Powell says Fed rate cut is on hold even as Trump demands cuts

Federal Reserve Chair Jerome Powell has made it clear: there will be no immediate rate cuts. This decision comes despite growing political pressure from former President Donald Trump.
Speaking before Congress on Monday, Powell explained that inflation, while lower than its peak, remains too high. The Fed, he said, is waiting for stronger signs of long-term stability before adjusting rates. “We are committed to making decisions based on economic data, not political pressure,” Powell told lawmakers.
Trump has publicly criticized this stance. On Truth Social, he called Powell “very dumb” and accused the Fed of damaging the economy during an election year.
A Deliberate, Data-Driven Fed
Powell reaffirmed that the Federal Reserve follows a clear mission: maintain stable prices and support full employment. Inflation remains slightly above the 2% target, and the job market continues to show strength. Because of this, Powell believes cutting rates too soon could spark another rise in prices.
“The economy is improving,” Powell said, “but not fast enough to justify a rate cut.”
Trump disagrees. He claims current rates, which sit between 4.25% and 4.50%, are hurting businesses and consumers. According to him, immediate cuts would boost demand, lift markets, and help small businesses grow.
However, Fed officials are cautious. “Cutting rates without clear signs that inflation is under control would be risky,” said one Fed member privately. “We don’t want a repeat of past inflation surges.”
A Split Inside the Fed
The debate isn’t only political. Some Fed members also support Trump’s call for rate cuts.
Trump-appointed officials like Christopher Waller and Michelle Bowman have backed the idea of a July rate cut. They point to signs of slowing job growth and weaker consumer activity.

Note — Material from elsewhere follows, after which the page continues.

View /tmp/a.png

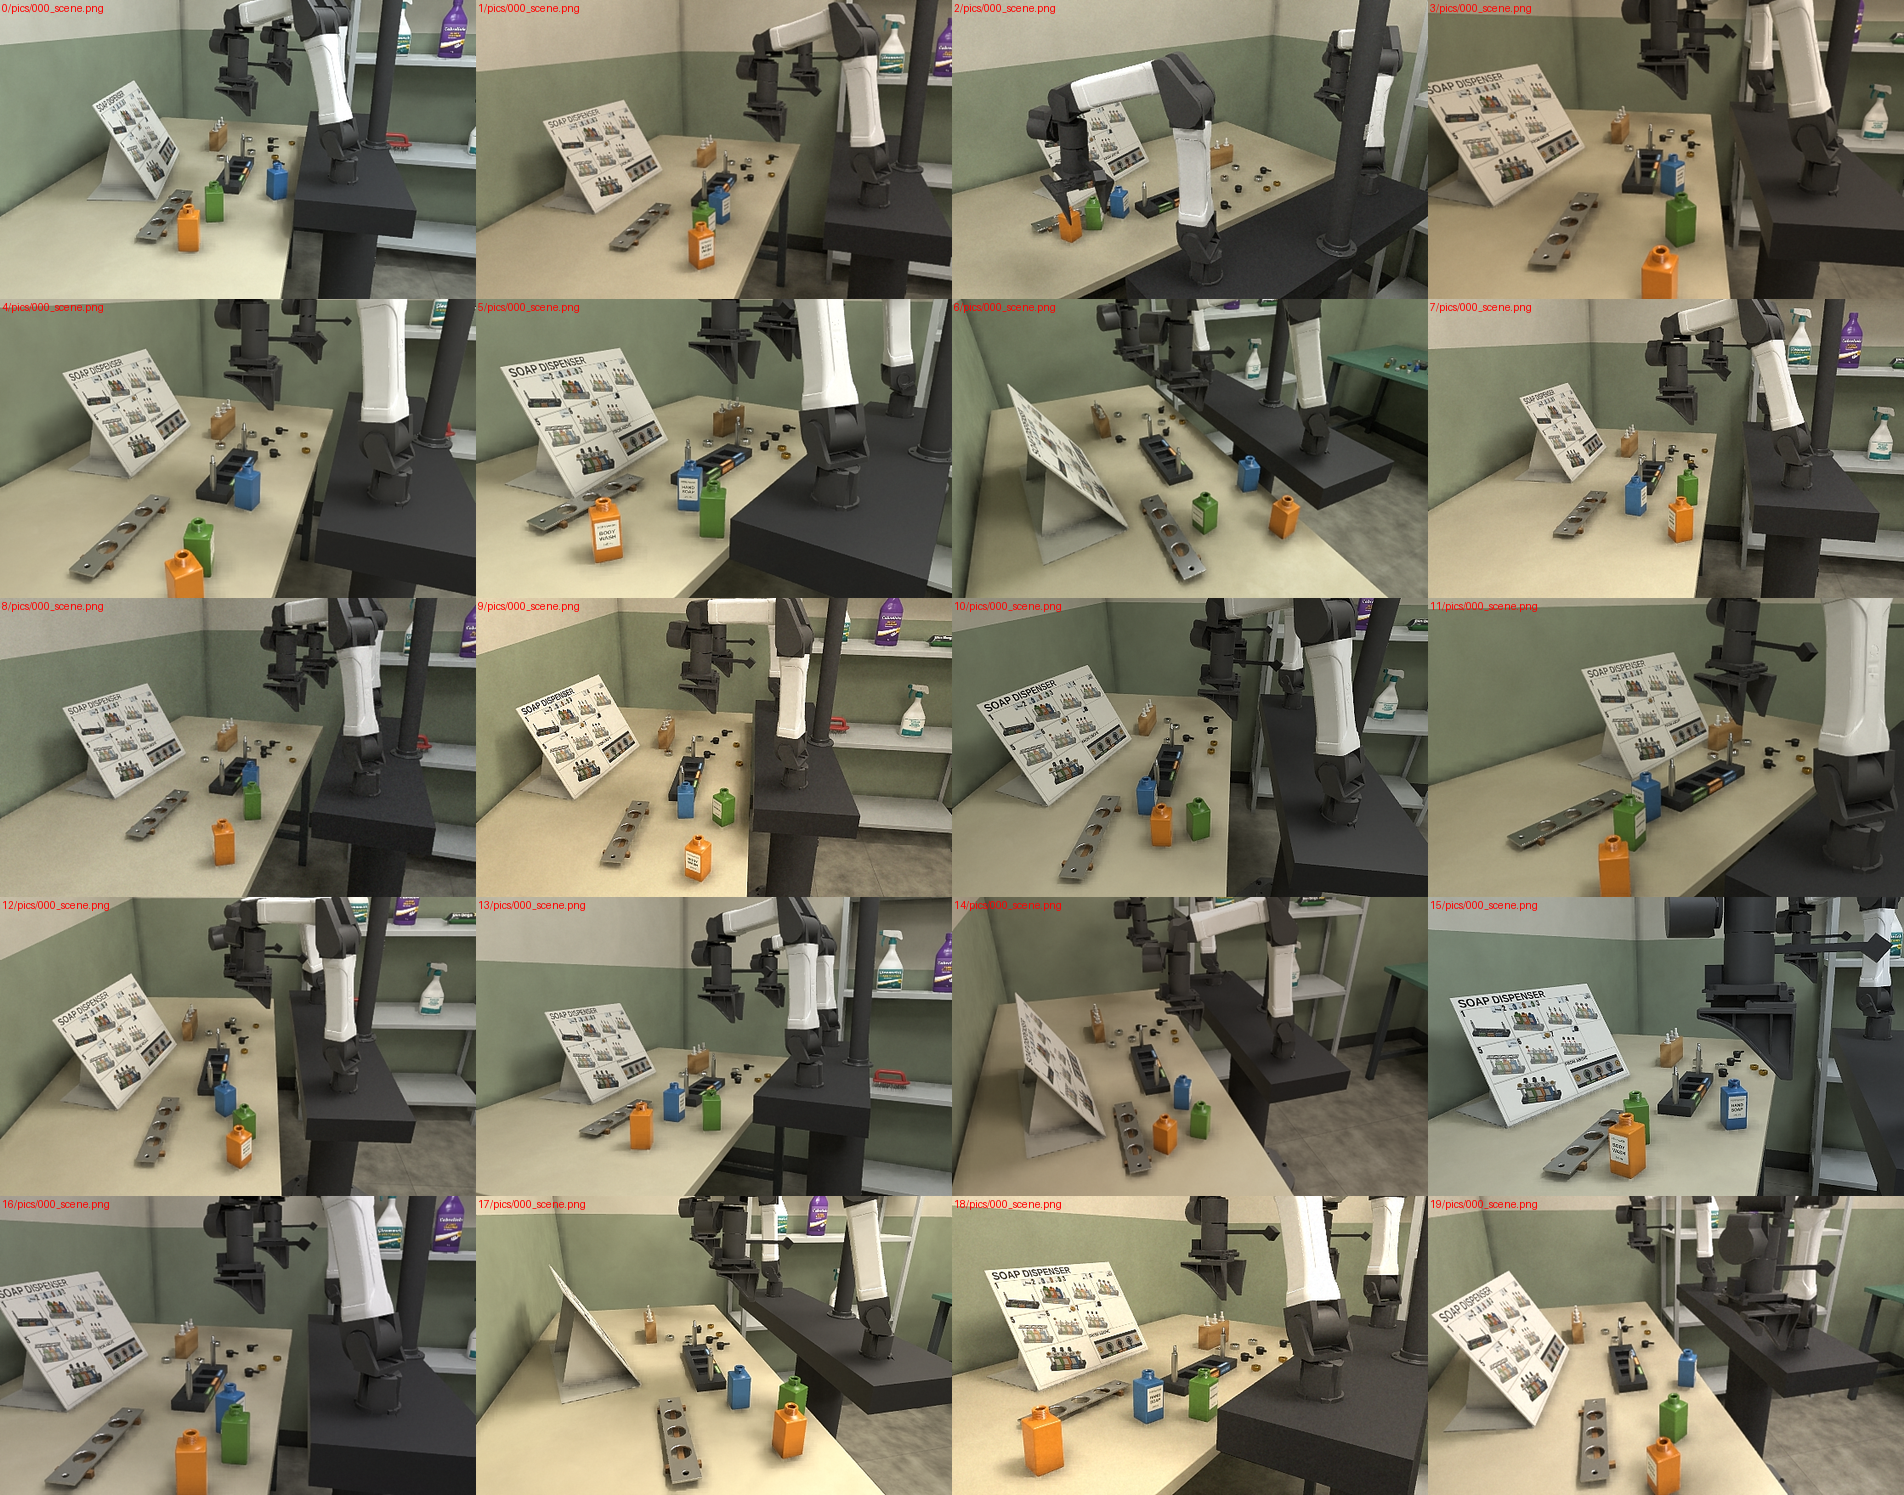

Still, most of the Federal Open Market Committee agrees with Powell. Recent meeting notes show that the majority wants to wait until at least September. They’re watching how new tariffs from Trump on China and the EU affect inflation.
Those tariffs could drive up prices in the short term. That makes rate cuts even more complicated. “The Fed needs to decide if this inflation is temporary or more lasting,” said Laura Simmons, an economist at Brookings.
Trump’s Political Stakes
Trump’s interest in Fed policy goes beyond economics—it’s also about politics.
With the 2025 election approaching, he has used Powell’s stance as a campaign issue. Trump claims the Fed is keeping rates high to hurt his chances.
“He’s tanking the economy to help Biden,” Trump said during a recent interview. “We need rate cuts now to save jobs.”
Some analysts believe Trump is trying to shift blame. “He’s setting the stage,” said political strategist Michael Granger. “If the economy dips, he’ll say it’s Powell’s fault.”
Market Response and Next Moves
Despite the noise, financial markets remain calm. Investors expect two rate cuts this year—likely in September and December—if inflation slows and demand weakens.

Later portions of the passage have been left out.